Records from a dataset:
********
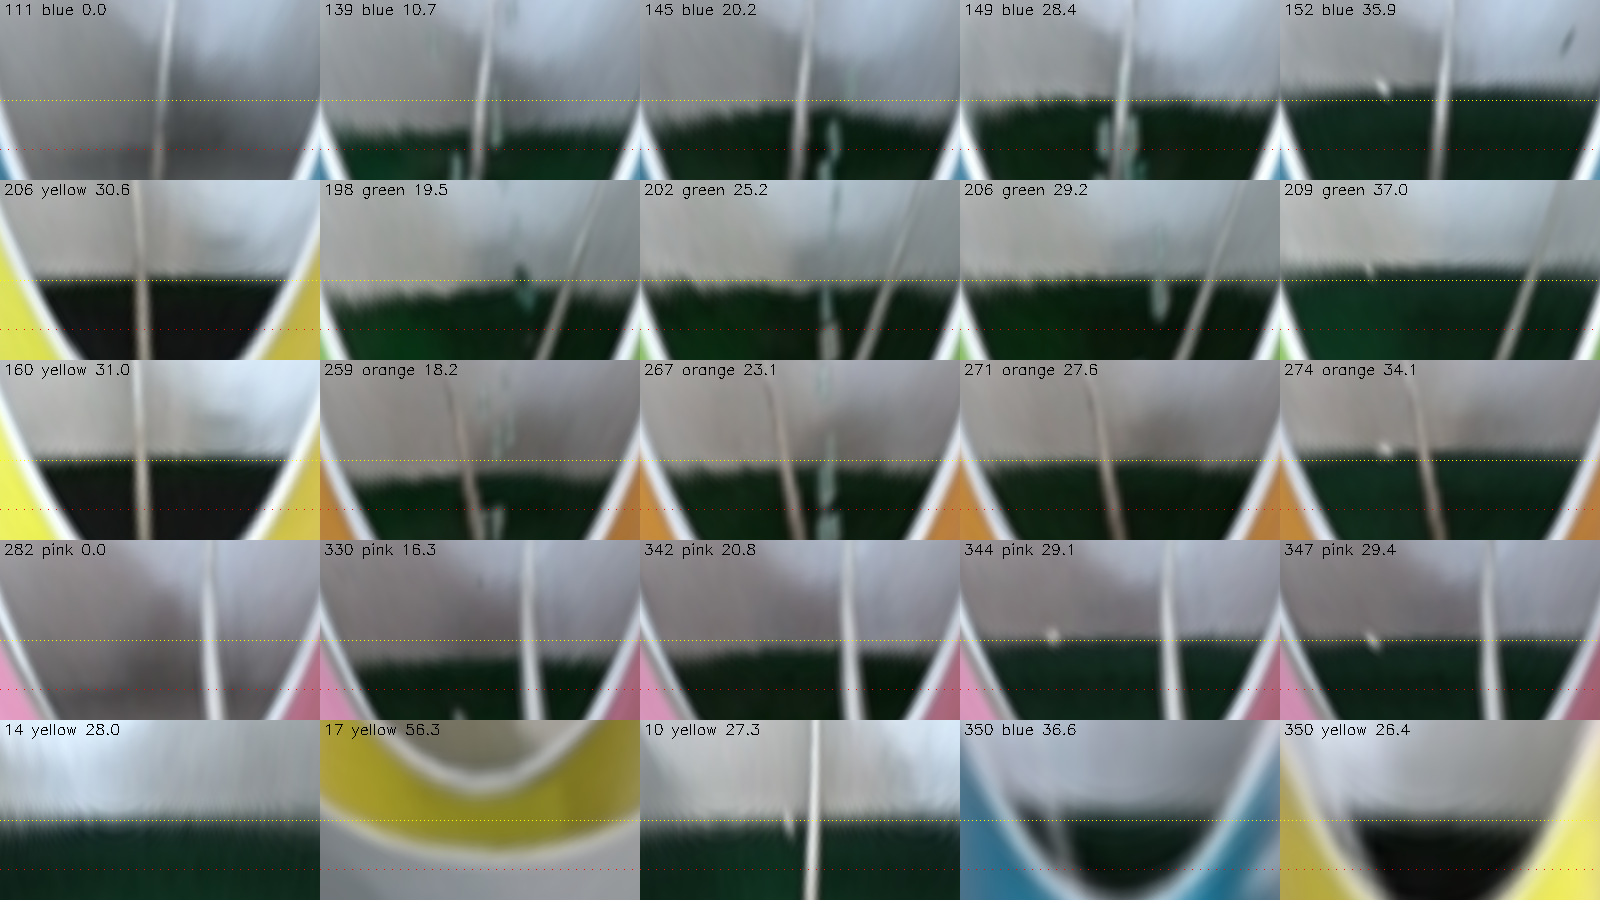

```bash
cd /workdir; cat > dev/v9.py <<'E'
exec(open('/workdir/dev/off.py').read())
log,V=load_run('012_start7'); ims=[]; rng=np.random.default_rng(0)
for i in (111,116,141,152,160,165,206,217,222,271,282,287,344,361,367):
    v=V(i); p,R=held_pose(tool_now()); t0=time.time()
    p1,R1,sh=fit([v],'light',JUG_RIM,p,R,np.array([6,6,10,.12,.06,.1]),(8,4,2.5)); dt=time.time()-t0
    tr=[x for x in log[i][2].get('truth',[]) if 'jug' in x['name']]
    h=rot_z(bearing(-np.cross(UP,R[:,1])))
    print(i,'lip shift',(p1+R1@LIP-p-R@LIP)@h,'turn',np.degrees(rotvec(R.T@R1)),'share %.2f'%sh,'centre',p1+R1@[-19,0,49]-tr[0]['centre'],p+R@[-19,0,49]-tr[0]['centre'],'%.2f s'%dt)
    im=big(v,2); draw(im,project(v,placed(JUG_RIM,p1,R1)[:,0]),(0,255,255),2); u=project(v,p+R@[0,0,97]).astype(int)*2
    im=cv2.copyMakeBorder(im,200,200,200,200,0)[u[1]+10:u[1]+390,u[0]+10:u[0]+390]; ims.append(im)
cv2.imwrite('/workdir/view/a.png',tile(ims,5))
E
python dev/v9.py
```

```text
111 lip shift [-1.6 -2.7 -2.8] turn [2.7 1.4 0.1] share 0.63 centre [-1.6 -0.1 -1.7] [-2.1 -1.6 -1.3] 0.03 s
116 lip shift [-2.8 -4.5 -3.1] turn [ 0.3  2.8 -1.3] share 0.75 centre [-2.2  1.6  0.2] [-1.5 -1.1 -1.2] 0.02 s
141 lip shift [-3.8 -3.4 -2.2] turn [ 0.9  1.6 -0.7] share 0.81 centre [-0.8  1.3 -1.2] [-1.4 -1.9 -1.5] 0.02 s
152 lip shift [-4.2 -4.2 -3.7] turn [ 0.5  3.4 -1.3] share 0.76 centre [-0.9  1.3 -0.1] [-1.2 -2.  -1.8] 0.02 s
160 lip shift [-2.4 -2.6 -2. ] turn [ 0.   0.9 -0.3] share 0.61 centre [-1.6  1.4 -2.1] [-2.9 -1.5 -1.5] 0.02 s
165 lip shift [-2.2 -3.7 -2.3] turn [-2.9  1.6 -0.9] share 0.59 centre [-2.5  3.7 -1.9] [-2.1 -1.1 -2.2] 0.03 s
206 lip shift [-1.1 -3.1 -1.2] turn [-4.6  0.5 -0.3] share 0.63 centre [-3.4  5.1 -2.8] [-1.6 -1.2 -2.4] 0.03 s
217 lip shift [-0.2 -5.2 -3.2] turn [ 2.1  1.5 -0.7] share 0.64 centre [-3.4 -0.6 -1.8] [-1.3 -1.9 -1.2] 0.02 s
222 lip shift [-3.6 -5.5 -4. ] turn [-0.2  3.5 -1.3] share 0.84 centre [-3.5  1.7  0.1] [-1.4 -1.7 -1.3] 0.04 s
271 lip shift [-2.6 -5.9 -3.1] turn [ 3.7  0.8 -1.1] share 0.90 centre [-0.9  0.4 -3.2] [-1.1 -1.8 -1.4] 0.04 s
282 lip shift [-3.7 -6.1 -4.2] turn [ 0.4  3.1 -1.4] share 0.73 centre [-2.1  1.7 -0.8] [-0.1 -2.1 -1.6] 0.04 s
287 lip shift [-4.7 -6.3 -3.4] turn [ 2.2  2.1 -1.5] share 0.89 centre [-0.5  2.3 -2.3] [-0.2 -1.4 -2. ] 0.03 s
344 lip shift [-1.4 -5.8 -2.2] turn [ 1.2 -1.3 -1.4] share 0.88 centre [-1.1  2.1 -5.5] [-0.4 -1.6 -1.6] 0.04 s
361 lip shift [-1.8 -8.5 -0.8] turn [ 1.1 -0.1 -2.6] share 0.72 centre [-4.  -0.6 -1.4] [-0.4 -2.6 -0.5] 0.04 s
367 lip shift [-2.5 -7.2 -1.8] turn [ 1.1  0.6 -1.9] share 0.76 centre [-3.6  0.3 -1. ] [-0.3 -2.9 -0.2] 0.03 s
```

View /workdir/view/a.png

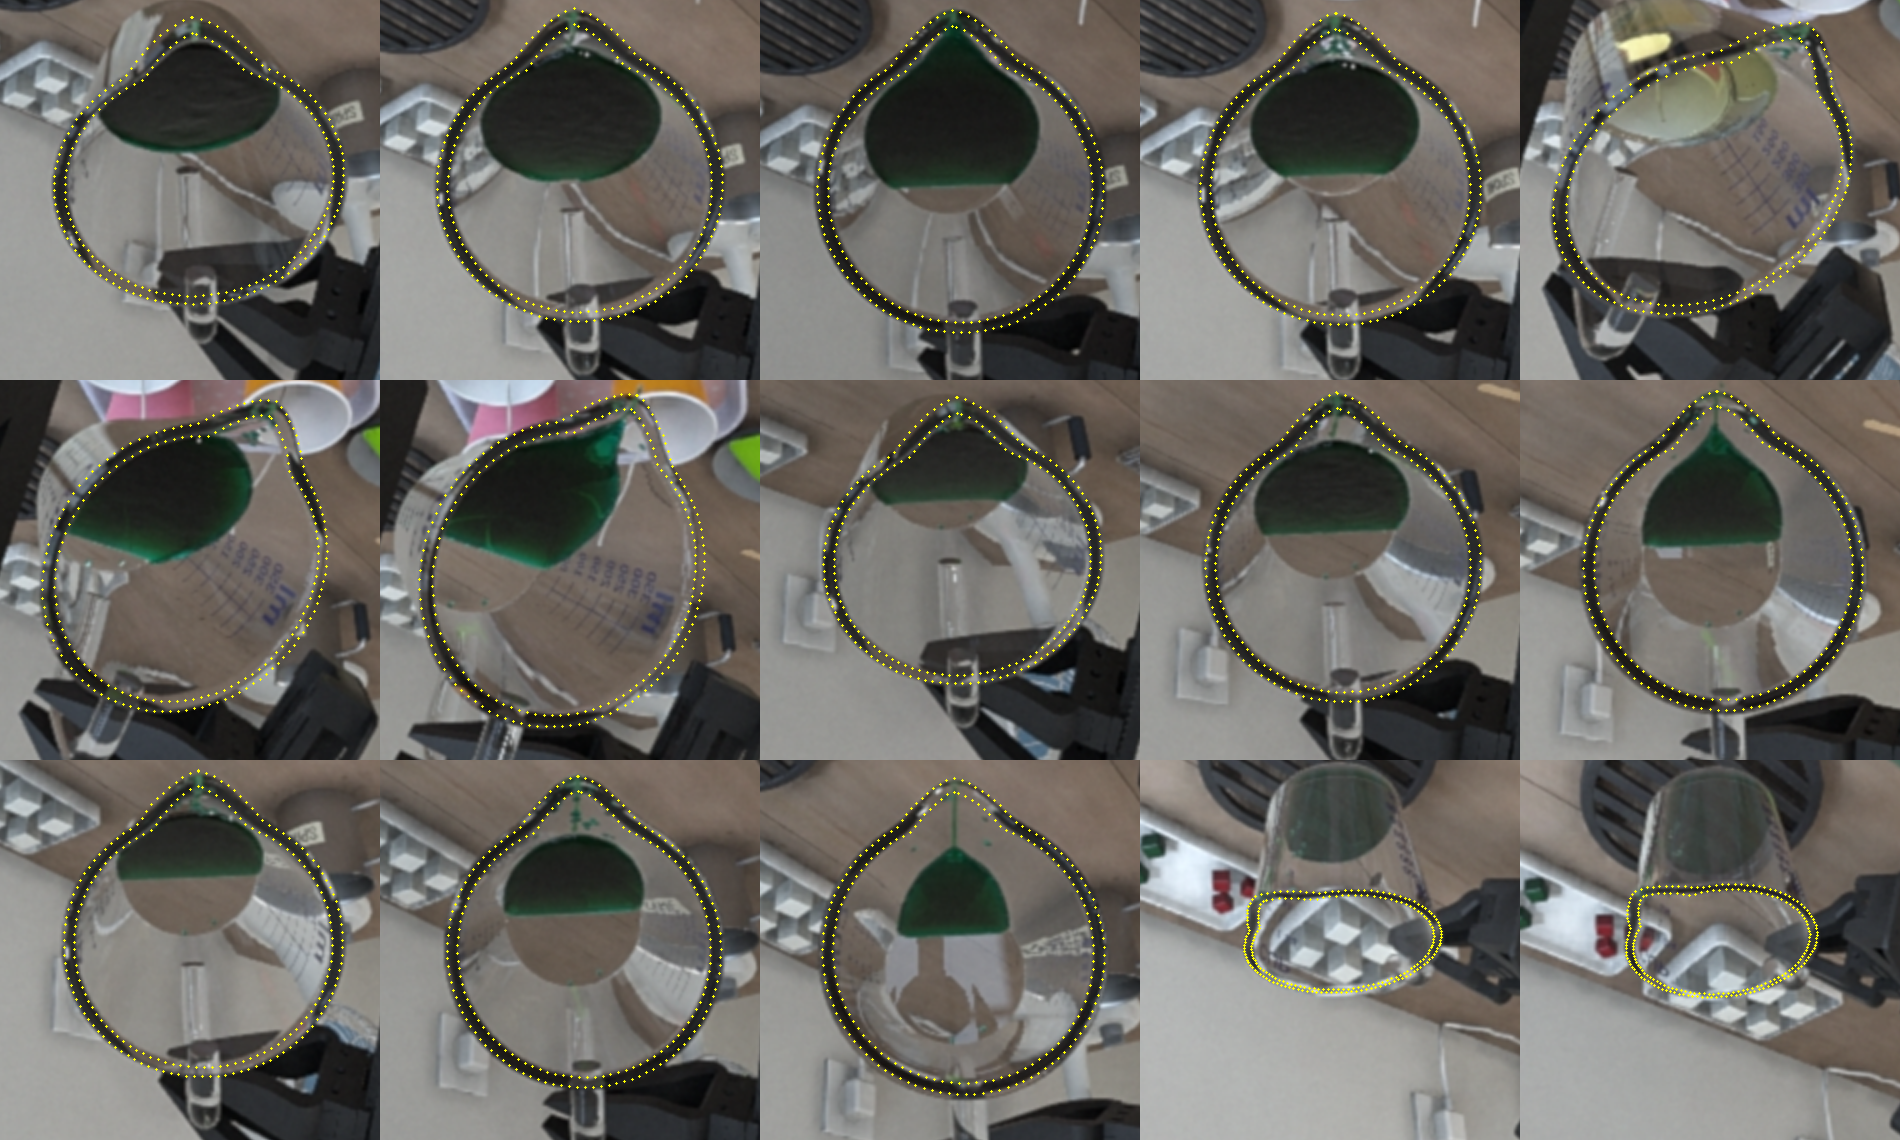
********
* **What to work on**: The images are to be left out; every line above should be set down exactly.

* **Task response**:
```bash
cd /workdir; cat > dev/v9.py <<'E'
exec(open('/workdir/dev/off.py').read())
log,V=load_run('012_start7'); ims=[]; rng=np.random.default_rng(0)
for i in (111,116,141,152,160,165,206,217,222,271,282,287,344,361,367):
    v=V(i); p,R=held_pose(tool_now()); t0=time.time()
    p1,R1,sh=fit([v],'light',JUG_RIM,p,R,np.array([6,6,10,.12,.06,.1]),(8,4,2.5)); dt=time.time()-t0
    tr=[x for x in log[i][2].get('truth',[]) if 'jug' in x['name']]
    h=rot_z(bearing(-np.cross(UP,R[:,1])))
    print(i,'lip shift',(p1+R1@LIP-p-R@LIP)@h,'turn',np.degrees(rotvec(R.T@R1)),'share %.2f'%sh,'centre',p1+R1@[-19,0,49]-tr[0]['centre'],p+R@[-19,0,49]-tr[0]['centre'],'%.2f s'%dt)
    im=big(v,2); draw(im,project(v,placed(JUG_RIM,p1,R1)[:,0]),(0,255,255),2); u=project(v,p+R@[0,0,97]).astype(int)*2
    im=cv2.copyMakeBorder(im,200,200,200,200,0)[u[1]+10:u[1]+390,u[0]+10:u[0]+390]; ims.append(im)
cv2.imwrite('/workdir/view/a.png',tile(ims,5))
E
python dev/v9.py
```

```text
111 lip shift [-1.6 -2.7 -2.8] turn [2.7 1.4 0.1] share 0.63 centre [-1.6 -0.1 -1.7] [-2.1 -1.6 -1.3] 0.03 s
116 lip shift [-2.8 -4.5 -3.1] turn [ 0.3  2.8 -1.3] share 0.75 centre [-2.2  1.6  0.2] [-1.5 -1.1 -1.2] 0.02 s
141 lip shift [-3.8 -3.4 -2.2] turn [ 0.9  1.6 -0.7] share 0.81 centre [-0.8  1.3 -1.2] [-1.4 -1.9 -1.5] 0.02 s
152 lip shift [-4.2 -4.2 -3.7] turn [ 0.5  3.4 -1.3] share 0.76 centre [-0.9  1.3 -0.1] [-1.2 -2.  -1.8] 0.02 s
160 lip shift [-2.4 -2.6 -2. ] turn [ 0.   0.9 -0.3] share 0.61 centre [-1.6  1.4 -2.1] [-2.9 -1.5 -1.5] 0.02 s
165 lip shift [-2.2 -3.7 -2.3] turn [-2.9  1.6 -0.9] share 0.59 centre [-2.5  3.7 -1.9] [-2.1 -1.1 -2.2] 0.03 s
206 lip shift [-1.1 -3.1 -1.2] turn [-4.6  0.5 -0.3] share 0.63 centre [-3.4  5.1 -2.8] [-1.6 -1.2 -2.4] 0.03 s
217 lip shift [-0.2 -5.2 -3.2] turn [ 2.1  1.5 -0.7] share 0.64 centre [-3.4 -0.6 -1.8] [-1.3 -1.9 -1.2] 0.02 s
222 lip shift [-3.6 -5.5 -4. ] turn [-0.2  3.5 -1.3] share 0.84 centre [-3.5  1.7  0.1] [-1.4 -1.7 -1.3] 0.04 s
271 lip shift [-2.6 -5.9 -3.1] turn [ 3.7  0.8 -1.1] share 0.90 centre [-0.9  0.4 -3.2] [-1.1 -1.8 -1.4] 0.04 s
282 lip shift [-3.7 -6.1 -4.2] turn [ 0.4  3.1 -1.4] share 0.73 centre [-2.1  1.7 -0.8] [-0.1 -2.1 -1.6] 0.04 s
287 lip shift [-4.7 -6.3 -3.4] turn [ 2.2  2.1 -1.5] share 0.89 centre [-0.5  2.3 -2.3] [-0.2 -1.4 -2. ] 0.03 s
344 lip shift [-1.4 -5.8 -2.2] turn [ 1.2 -1.3 -1.4] share 0.88 centre [-1.1  2.1 -5.5] [-0.4 -1.6 -1.6] 0.04 s
361 lip shift [-1.8 -8.5 -0.8] turn [ 1.1 -0.1 -2.6] share 0.72 centre [-4.  -0.6 -1.4] [-0.4 -2.6 -0.5] 0.04 s
367 lip shift [-2.5 -7.2 -1.8] turn [ 1.1  0.6 -1.9] share 0.76 centre [-3.6  0.3 -1. ] [-0.3 -2.9 -0.2] 0.03 s
```

View /workdir/view/a.png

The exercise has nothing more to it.